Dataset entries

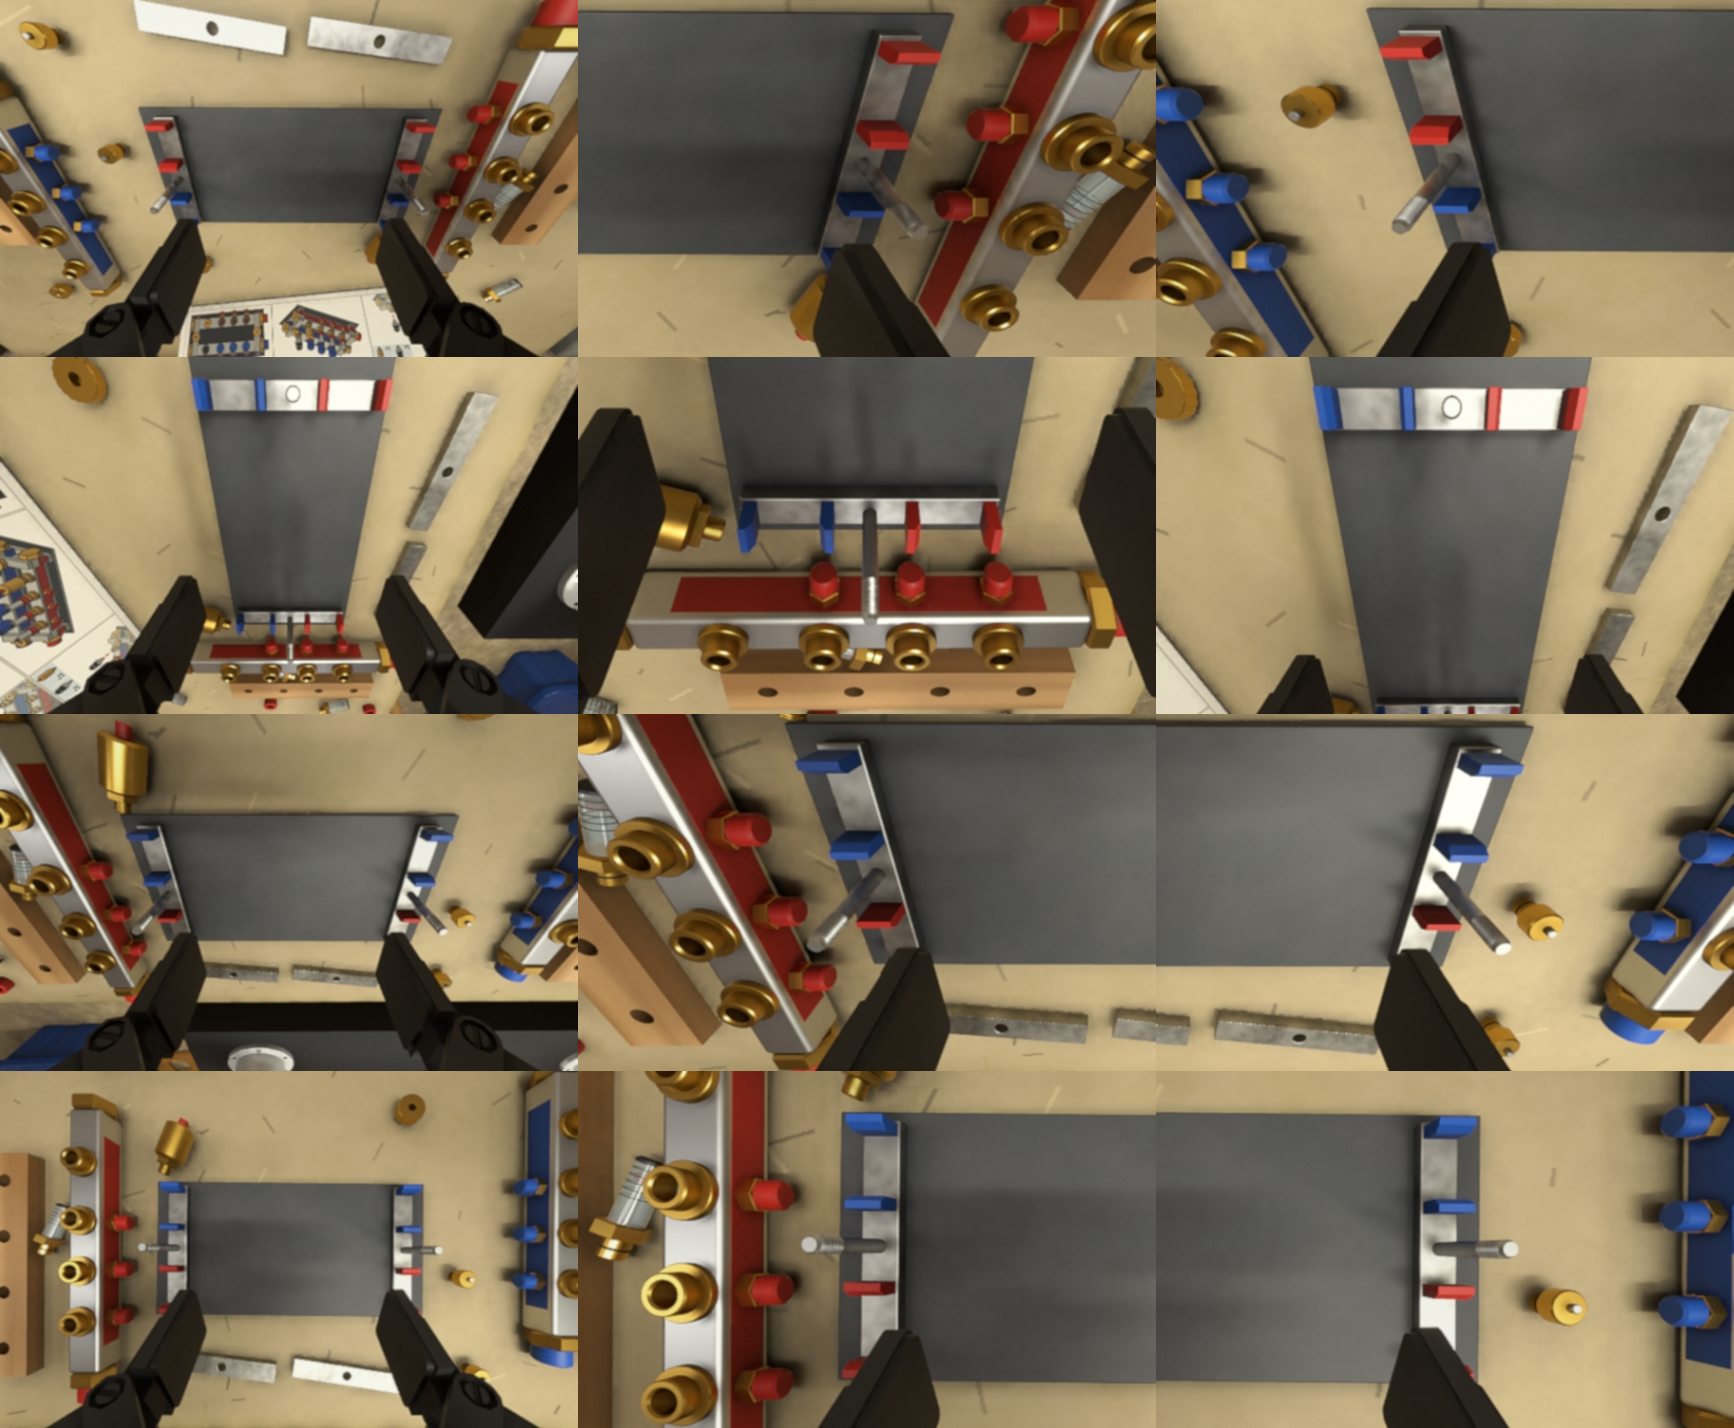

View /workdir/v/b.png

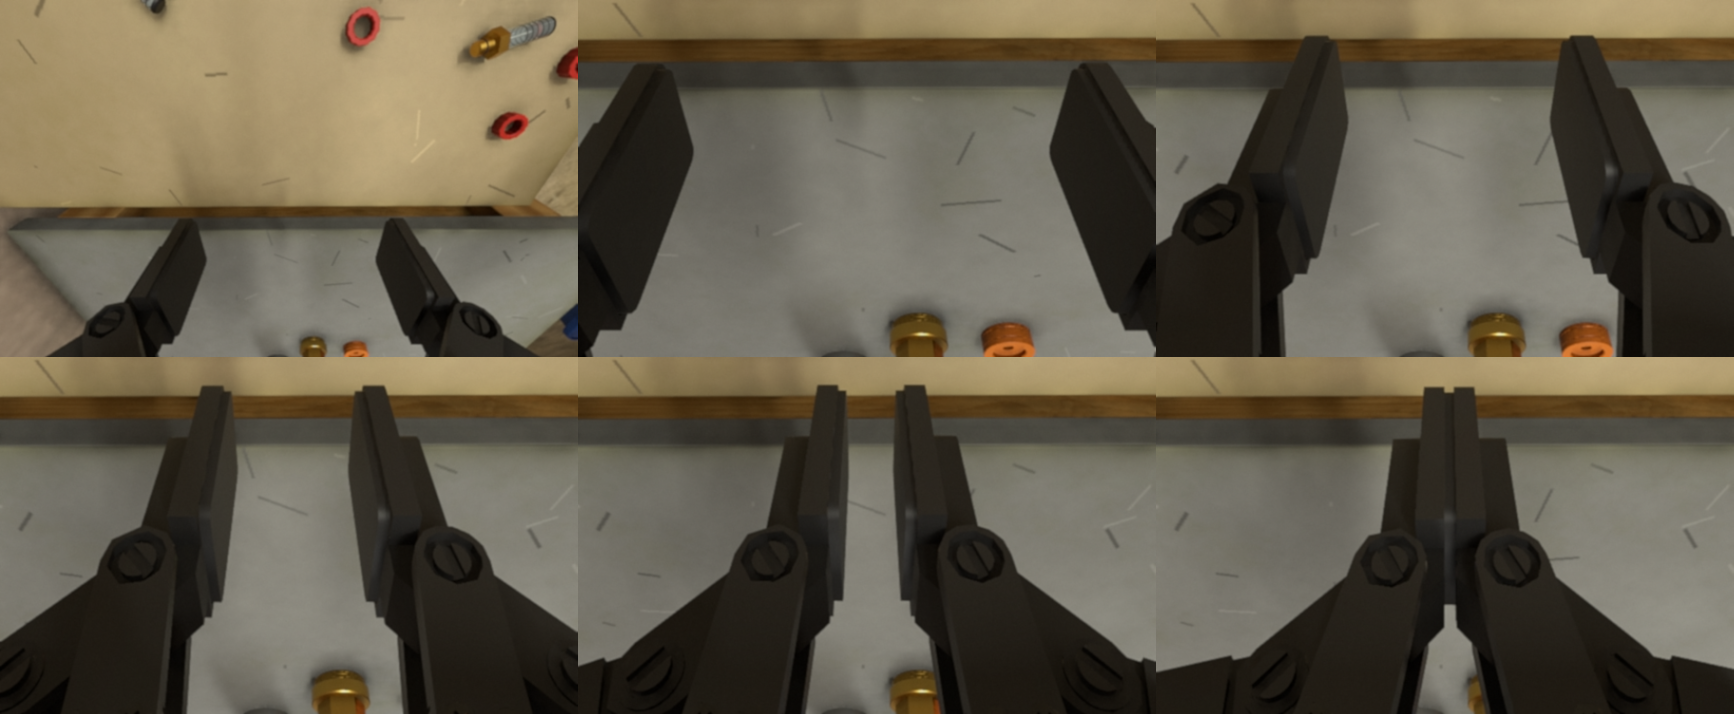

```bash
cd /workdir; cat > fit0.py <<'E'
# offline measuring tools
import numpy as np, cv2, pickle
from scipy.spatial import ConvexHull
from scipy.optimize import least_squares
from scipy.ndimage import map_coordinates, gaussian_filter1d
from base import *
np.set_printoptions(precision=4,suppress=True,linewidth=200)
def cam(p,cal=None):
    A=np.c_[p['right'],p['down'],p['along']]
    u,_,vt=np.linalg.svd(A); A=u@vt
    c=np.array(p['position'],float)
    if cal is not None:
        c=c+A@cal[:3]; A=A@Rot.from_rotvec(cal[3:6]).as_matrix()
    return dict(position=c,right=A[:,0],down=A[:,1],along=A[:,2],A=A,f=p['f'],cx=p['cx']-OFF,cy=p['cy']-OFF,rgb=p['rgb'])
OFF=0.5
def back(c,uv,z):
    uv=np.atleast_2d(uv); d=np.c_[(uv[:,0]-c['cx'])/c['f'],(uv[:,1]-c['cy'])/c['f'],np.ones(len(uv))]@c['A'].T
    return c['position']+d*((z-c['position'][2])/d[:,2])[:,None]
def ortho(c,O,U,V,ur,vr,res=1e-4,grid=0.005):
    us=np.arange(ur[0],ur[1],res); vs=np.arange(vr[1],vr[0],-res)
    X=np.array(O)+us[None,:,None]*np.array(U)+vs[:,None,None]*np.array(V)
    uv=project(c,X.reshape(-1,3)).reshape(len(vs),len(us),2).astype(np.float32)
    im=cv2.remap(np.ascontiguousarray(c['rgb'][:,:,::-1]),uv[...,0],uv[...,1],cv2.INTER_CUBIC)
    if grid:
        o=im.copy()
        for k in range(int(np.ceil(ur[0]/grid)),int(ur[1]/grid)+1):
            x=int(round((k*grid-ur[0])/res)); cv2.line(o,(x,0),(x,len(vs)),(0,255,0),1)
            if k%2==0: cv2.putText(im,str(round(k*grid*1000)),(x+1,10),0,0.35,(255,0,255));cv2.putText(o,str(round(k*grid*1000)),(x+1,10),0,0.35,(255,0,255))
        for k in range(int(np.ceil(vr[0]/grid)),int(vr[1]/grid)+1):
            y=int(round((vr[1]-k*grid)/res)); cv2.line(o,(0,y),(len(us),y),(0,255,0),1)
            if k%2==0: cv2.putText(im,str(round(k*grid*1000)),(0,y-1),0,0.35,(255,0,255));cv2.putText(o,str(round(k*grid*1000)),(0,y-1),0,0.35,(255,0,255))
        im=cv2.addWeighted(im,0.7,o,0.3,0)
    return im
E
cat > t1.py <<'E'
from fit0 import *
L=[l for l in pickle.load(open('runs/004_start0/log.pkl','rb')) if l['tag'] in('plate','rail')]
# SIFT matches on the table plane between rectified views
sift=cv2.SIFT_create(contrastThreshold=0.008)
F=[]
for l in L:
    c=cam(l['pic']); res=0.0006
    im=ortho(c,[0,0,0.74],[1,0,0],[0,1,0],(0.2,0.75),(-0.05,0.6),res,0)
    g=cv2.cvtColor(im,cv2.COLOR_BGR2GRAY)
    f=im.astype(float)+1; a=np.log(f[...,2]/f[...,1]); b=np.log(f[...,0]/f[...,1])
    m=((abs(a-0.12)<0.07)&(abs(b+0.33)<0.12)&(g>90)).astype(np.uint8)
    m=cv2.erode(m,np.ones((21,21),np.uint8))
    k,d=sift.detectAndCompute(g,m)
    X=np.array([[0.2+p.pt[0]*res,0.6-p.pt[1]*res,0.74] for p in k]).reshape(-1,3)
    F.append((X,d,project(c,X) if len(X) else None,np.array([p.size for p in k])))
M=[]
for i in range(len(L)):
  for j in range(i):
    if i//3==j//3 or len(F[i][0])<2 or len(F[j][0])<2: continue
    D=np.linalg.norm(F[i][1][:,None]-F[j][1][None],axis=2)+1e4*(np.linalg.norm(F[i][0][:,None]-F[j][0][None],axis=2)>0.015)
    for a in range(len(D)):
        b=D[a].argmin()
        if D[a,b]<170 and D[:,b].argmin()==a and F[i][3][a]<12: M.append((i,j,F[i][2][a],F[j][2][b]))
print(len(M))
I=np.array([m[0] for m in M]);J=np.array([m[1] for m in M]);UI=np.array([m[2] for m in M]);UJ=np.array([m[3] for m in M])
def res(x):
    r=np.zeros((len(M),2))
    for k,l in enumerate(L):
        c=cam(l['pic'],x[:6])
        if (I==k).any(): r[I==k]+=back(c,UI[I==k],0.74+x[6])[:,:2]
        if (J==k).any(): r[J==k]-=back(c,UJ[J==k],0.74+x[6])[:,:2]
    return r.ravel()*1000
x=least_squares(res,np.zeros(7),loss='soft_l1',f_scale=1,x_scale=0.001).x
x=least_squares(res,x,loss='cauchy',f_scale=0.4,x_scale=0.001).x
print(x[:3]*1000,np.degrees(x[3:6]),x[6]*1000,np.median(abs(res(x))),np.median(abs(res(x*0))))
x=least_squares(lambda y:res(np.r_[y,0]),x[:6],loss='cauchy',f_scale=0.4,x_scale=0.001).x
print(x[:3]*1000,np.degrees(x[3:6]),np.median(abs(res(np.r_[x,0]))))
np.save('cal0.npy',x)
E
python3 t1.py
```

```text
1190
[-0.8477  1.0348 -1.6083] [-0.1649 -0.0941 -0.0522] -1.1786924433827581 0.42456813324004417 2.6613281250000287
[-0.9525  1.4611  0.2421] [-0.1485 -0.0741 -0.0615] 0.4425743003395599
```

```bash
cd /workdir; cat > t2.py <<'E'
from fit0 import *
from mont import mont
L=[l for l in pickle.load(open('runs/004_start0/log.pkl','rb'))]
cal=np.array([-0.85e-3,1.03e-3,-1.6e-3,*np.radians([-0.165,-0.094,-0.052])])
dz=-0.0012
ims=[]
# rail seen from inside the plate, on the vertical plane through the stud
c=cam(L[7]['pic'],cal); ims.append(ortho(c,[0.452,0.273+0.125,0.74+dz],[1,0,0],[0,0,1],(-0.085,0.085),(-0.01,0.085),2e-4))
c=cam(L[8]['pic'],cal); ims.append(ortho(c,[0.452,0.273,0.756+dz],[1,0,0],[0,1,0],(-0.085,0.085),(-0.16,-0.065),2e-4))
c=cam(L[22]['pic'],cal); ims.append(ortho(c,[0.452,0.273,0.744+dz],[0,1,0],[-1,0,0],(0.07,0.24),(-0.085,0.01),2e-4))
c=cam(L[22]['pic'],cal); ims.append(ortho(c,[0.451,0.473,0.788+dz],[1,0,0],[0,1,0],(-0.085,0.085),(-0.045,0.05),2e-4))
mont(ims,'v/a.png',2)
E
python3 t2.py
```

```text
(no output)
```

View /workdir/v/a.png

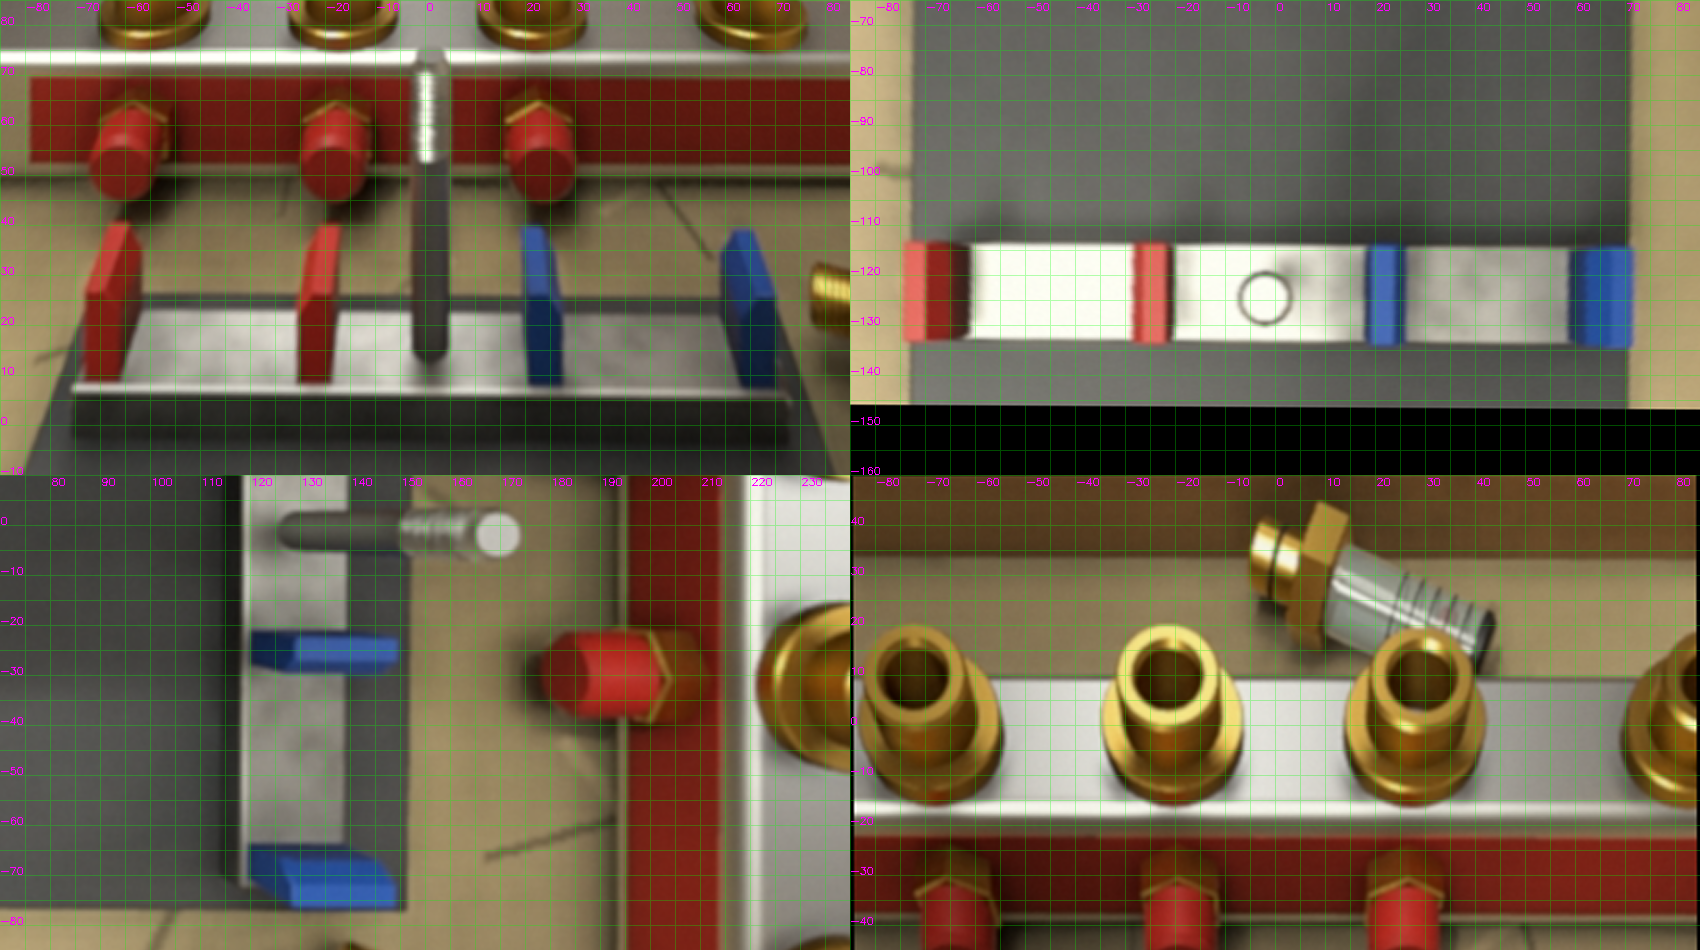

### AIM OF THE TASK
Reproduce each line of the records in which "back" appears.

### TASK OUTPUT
def back(c,uv,z):
        if (I==k).any(): r[I==k]+=back(c,UI[I==k],0.74+x[6])[:,:2]
        if (J==k).any(): r[J==k]-=back(c,UJ[J==k],0.74+x[6])[:,:2]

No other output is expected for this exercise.